JS: We frequently talk with companies that are putting together Big Data teams at the top of the house. They’re making this a strategic priority, and I think it’s for all of these reasons. It’s remarkably consistent how they’re approaching it and the questions they’re asking. They’re all looking for startups outside of their company who can bring technology they can try. They’re intentionally seeking a bunch of proof of concept projects with long-term thinking about technology architecture and business models that are different so they can get going on this. Two years ago, we were driving around, knocking on doors, trying to get people engaged in an IoT conversation. Now, companies have those teams or want to put them together.

IW: Your own team is geographically divided between San Francisco and Detroit. How does that work, with one group in the center of tech and the other in the center of traditional manufacturing?

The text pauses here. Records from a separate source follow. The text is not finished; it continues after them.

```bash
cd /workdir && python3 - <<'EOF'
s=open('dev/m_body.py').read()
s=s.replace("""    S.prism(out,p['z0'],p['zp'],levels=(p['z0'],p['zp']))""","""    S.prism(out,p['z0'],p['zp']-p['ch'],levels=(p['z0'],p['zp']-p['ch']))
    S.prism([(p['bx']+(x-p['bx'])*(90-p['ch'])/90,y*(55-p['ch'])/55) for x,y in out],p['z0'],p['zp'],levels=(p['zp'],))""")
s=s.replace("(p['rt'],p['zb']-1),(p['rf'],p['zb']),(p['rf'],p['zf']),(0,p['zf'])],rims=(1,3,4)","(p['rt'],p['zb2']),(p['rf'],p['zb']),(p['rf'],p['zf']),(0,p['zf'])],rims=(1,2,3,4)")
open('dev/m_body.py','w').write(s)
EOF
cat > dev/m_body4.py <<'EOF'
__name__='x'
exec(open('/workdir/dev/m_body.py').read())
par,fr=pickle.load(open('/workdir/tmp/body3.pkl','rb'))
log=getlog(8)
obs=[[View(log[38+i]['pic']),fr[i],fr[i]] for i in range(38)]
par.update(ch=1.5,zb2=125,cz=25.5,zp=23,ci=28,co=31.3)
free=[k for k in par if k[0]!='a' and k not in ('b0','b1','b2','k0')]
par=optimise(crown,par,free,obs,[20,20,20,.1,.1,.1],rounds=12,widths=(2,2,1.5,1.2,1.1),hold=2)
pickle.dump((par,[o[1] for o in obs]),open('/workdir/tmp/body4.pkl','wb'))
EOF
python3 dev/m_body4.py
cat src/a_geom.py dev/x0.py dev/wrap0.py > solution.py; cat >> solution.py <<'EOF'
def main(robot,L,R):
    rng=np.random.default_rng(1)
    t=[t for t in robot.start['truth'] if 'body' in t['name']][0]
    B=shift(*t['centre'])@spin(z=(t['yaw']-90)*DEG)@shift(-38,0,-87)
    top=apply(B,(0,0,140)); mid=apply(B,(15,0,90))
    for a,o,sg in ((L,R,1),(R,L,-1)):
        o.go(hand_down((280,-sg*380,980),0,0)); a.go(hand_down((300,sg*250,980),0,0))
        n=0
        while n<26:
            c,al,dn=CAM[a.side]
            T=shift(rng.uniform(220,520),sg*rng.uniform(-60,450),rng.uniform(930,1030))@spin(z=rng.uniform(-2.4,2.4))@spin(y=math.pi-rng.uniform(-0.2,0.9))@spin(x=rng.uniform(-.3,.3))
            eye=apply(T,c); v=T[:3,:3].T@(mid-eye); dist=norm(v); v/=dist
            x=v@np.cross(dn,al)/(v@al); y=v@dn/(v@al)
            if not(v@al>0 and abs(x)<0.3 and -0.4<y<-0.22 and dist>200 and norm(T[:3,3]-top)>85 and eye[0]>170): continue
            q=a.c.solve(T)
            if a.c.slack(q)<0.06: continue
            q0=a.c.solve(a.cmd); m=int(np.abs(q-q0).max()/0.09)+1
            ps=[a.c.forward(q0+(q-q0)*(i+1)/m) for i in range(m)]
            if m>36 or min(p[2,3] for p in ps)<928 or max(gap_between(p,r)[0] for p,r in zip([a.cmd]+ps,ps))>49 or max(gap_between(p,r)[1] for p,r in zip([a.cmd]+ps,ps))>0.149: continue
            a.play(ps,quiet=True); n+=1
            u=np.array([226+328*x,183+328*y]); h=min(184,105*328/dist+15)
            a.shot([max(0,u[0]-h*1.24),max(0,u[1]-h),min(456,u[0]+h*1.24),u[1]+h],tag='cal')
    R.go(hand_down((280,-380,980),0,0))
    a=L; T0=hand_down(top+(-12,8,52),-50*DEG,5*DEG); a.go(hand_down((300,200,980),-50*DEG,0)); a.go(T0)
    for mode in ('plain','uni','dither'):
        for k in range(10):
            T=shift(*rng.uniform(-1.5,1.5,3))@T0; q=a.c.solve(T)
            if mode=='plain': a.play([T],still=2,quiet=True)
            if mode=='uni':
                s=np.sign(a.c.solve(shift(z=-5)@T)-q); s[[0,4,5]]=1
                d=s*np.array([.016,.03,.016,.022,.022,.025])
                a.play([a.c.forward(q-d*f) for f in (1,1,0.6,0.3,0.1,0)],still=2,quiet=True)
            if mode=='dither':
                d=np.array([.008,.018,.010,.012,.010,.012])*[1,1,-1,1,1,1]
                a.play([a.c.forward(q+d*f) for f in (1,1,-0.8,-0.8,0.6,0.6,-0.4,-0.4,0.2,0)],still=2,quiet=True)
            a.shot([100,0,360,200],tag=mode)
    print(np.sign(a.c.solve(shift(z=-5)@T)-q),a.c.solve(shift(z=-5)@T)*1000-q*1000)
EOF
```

JS: We are roughly 50-50. Our best asset as a company is our team and the fact that our team is both a manufacturing team and a high tech team. That is the result is being from and in both places. We have encountered concern from potential investors about having split offices. In our minds, it’s the reverse: We don’t see how you could do this without having one foot firmly planted where the manufacturers are, and one foot in Silicon Valley. We have the hoodies and the people who can walk the floor, and you need both to do this right.

We believe team and culture are the competitive advantage in this kind of enterprise. There’s so much translating and understanding that has to occur to get this started for people. Most of our management team is from the Midwest and I don’t see how we could do it any other way. ... I grew up near St. Louis and I’ve been out here 25 years. The cultural differences between the Midwest and the West coast, and between manufacturing and high tech are real, but there is so much opportunity there, it could transform industry.